Take a look at their one full-blown, official release, the aptly named Seconds of Pleasure, and you'll see that Bremner co-authored five of the seven original tracks. After Rockpile hit the rockpile, Bremner continued to play the supporting role, albeit briefly, with The Pretenders, fashioning the memorable hook on the mega-hit Back on the Chain Gang, and playing on other tracks. Since then, unfortunately, Bremner has largely existed in the shadows, releasing just two albums in some 20 years. Now, though, he's returned with his third effort, an intoxicating collection of songs that are worthy of being mistaken for Rockpile's second outing, if one were to exist.
Recorded in Sweden with a fine backing band, Bremner bursts forth with a dozen carefully crafted nuggets. From start to finish, he plays riffs that don't quit; dashes off catchy melodies that live on long after you've shut off your CD player (or iPod), and fashions harmonies that fill the room with the same heavenly feel of an Everly Brothers classic. Starting with a rockabilly attitude that's filtered through a power pop sensibility, Bremner strikes hard with the opening track, “They Don't Come Much Better,” an unabashed ode to his steady. The theme continues on “Only The Sound Of My Heart,” an uptempo ballad about love that just doesn't quit. In a fit of nostalgia, he sings convincingly of renewing love with an old flame in “Where We Still Call Home,” a pastiche of 1960s harmonies and guitar hooks that demands you hit the repeat button. And when he sings that he's tired of people telling him to do something else with his life in the Beatlesque “Get A Job,” you can feel his frustration.

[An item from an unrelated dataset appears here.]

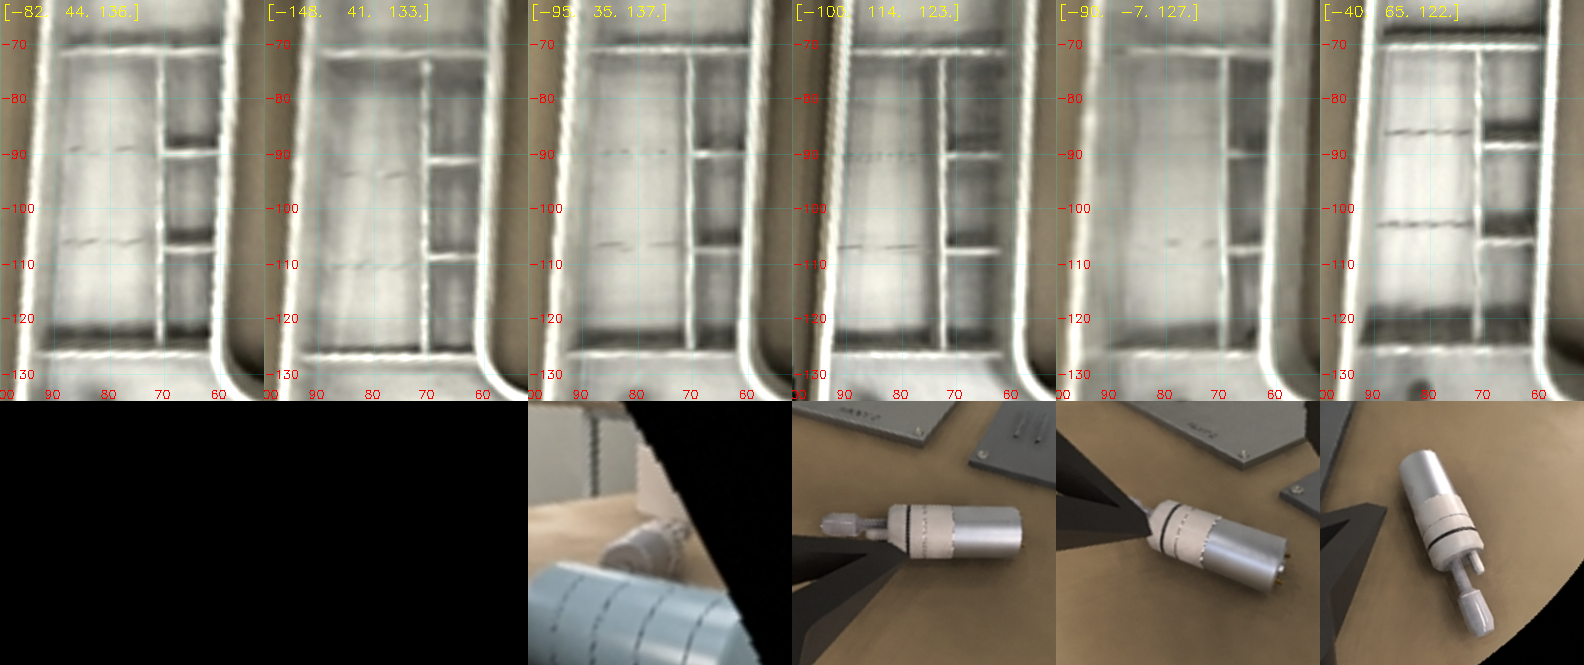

What Bremner has succeeded in doing is to create something wonderfully new out of something old, he's taken a patented approach to riffs, rhythms and melodic vocals, and refashioned them into a familiar sound that still manages to feel fresh and vital. Moreover, he does so in a way that is befitting a journeyman's his intelligent lyrics about middle-aged romance, friendship and work are so accessible that you can to relate to the limitations he describes. No ifs, buts or maybes, this is, in large part, the second coming of Rockpile.